Is there any point in reading Heraclitus and Parmenides?I have a book with fragments and testimonies of Pre-Socratics but its all so sparse and obscure that surely people are just imposing their own frameworks on what little fragments exist.
>>24885241There's over a hundred fragments of Heraclitus, including, apparently, the opening to his book. Parmenides' fragments are substantial, possibly making up the full introduction, almost all of the Way of Truth, and large fragments of the Way of Opinion. Only the latter section has obvious gaps. No one's really sure how long Heraclitus' book was, but ancient testimonies about it seem to bear out that it had an enigmatic character to it, and it doesn't seem to have been written as a straightforward treatise, so the fragments, when read altogether, might reflect pretty well the character of his book.

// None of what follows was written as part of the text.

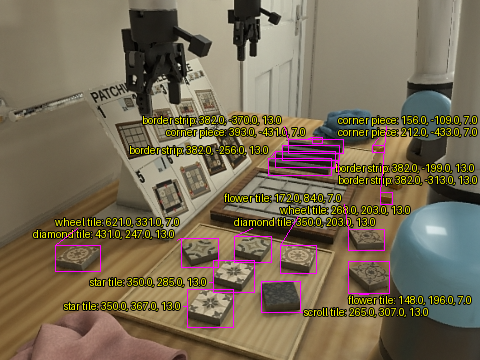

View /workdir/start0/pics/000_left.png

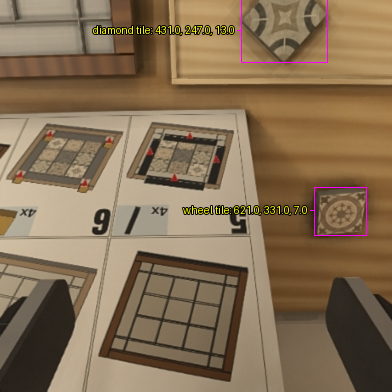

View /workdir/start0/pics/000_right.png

>>24885287To add, you can also check out the following lecture transcripts that go over both authors and make clear both what sense can be drawn from them, what is wholly speculative, and how and why they were received the way they were in the tradition.https://www.academia.edu/129463895/Seth_Benardete_Heraclitus_Seminar_1998https://www.academia.edu/129463935/Seth_Benardete_Parmenides_Seminar_2000
>>24885241Read GWF Hegel’s analysis of the presocratics to truly get it if it helps. Parmenides’ big takeaway is that everything is this thought thinking itself into existence and Heraclitus is sort of like a proto-Big Banger - his idea is everything started as this undivided one but then motion and change came along and one day everything shall return to one. They were the first true metaphysicians to question not only how time and movement work but what their place is in existence.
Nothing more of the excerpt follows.